Deploy this state machine:
aws stepfunctions create-state-machine \
--name order-processor \
--definition file://order-processor.json \
--role-arn arn:aws:iam::ACCOUNT_ID:role/stepfunctions-execution-role
The execution role needs permission to invoke Lambda functions and publish to SNS:
{
"Version": "2012-10-17",
"Statement": [
{
"Effect": "Allow",
"Action": "lambda:InvokeFunction",
"Resource": "arn:aws:lambda:us-east-1:ACCOUNT_ID:function:*"
},
{
"Effect": "Allow",
"Action": [
"sns:Publish",
"sqs:SendMessage"
],
"Resource": "*"
}
]
}
Error Handling Patterns
This is where Step Functions earns its place in your architecture. Error handling is declarative and composable.
Retry Strategy
The Retry block lives inside any Task state. You specify the error types you want to catch, the attempt limit, and the backoff curve:
"Retry": [
{
"ErrorEquals": ["ThrottlingException"],
"IntervalSeconds": 1,
"MaxAttempts": 5,
"BackoffRate": 2.0
},
{
"ErrorEquals": ["States.TaskFailed"],
"IntervalSeconds": 2,
"MaxAttempts": 2,
"BackoffRate": 1.5
}
]
This says: if you hit a ThrottlingException, wait 1 second, then 2 seconds, then 4 seconds, etc. (exponential backoff), up to 5 attempts. Other TaskFailed errors get fewer retries with different timing.
This is the right way to handle transient failures. You’re not guessing in your application code—the orchestrator manages it.
Catch Blocks
If retries exhaust, or if the error doesn’t match any retry clause, Catch blocks take over:
"Catch": [
{
"ErrorEquals": ["ValidationError"],
"Next": "ValidationFailed"
},
{
"ErrorEquals": ["States.ALL"],
"Next": "UnexpectedError"
}
]
The ErrorEquals array can be specific error names or States.ALL for anything. When caught, you transition to a different state—often a failure state that logs the error and stops.
The key insight: Catch is for expected failures that your workflow knows how to handle. Don’t catch States.ALL unless you’re just logging and failing. Catch specific errors and handle them specifically.
Compensating Transactions
This is the pattern for undo operations. If step X succeeds but step Y fails, you need step X to reverse itself.

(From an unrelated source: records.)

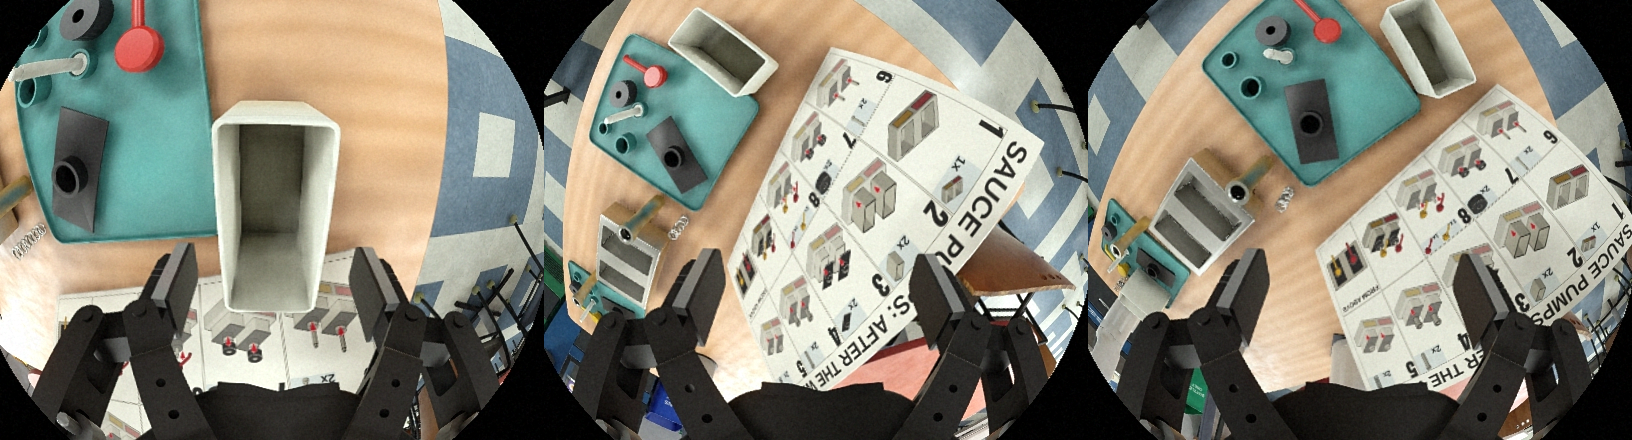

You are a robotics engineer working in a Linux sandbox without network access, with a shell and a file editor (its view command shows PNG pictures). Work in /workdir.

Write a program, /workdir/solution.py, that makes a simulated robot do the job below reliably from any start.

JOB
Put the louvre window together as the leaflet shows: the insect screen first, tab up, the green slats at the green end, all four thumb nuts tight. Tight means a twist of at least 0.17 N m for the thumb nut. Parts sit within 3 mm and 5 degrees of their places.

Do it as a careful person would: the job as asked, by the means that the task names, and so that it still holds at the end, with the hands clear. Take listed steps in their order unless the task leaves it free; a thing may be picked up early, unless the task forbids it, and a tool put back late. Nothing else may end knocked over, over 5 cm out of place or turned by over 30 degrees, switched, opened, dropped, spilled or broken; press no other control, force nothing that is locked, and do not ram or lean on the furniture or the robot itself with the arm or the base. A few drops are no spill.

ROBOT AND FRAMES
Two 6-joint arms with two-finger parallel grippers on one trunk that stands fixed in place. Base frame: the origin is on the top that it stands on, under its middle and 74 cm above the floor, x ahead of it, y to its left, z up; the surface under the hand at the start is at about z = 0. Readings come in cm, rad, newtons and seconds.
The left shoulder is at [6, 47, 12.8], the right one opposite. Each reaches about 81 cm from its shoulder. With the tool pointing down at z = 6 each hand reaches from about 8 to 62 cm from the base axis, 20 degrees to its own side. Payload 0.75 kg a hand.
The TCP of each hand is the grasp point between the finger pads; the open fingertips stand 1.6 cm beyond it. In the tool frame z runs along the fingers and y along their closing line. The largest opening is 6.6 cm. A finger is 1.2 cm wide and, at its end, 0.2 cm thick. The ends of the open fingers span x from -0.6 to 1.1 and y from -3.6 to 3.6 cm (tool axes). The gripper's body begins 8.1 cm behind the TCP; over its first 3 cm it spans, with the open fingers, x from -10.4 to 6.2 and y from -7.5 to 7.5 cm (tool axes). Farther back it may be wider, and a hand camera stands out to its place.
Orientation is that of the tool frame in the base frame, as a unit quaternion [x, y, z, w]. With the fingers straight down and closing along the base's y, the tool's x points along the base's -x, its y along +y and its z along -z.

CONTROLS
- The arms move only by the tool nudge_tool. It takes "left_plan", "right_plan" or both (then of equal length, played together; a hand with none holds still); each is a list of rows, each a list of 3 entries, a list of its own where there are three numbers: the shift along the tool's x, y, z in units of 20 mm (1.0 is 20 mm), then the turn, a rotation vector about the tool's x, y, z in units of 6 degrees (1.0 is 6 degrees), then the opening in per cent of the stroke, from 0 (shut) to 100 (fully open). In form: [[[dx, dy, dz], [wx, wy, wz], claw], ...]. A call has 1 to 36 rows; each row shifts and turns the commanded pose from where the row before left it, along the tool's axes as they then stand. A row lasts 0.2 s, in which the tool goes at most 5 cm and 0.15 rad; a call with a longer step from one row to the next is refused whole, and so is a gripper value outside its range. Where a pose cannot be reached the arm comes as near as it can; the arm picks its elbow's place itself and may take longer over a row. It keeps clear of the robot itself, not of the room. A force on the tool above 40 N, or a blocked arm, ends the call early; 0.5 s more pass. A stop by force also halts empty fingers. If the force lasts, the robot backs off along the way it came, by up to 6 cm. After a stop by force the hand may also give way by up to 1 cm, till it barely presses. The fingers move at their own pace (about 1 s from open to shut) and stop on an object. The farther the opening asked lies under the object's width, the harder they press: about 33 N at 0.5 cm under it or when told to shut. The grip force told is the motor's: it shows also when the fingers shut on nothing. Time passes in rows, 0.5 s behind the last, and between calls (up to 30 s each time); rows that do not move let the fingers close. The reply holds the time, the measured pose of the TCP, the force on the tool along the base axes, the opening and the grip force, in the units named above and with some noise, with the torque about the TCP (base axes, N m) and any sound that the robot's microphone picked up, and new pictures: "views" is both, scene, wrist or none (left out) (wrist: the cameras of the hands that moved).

In the order example: charge succeeds, but fulfillment fails. You refund. The state machine tracks this:
"ChargeCard": {
...
"Catch": [
{
"ErrorEquals": ["InsufficientFundsError"],
"Next": "RefundAndFail"
}
]
},
"RefundAndFail": {
"Type": "Task",
"Resource": "arn:aws:lambda:...:refund-payment",
"Next": "PaymentFailedEnd"
}
It’s explicit. You’re not hiding undo logic in callbacks.
Observability: X-Ray Tracing
EventBridge → Step Functions → Lambda is a distributed system. You need observability.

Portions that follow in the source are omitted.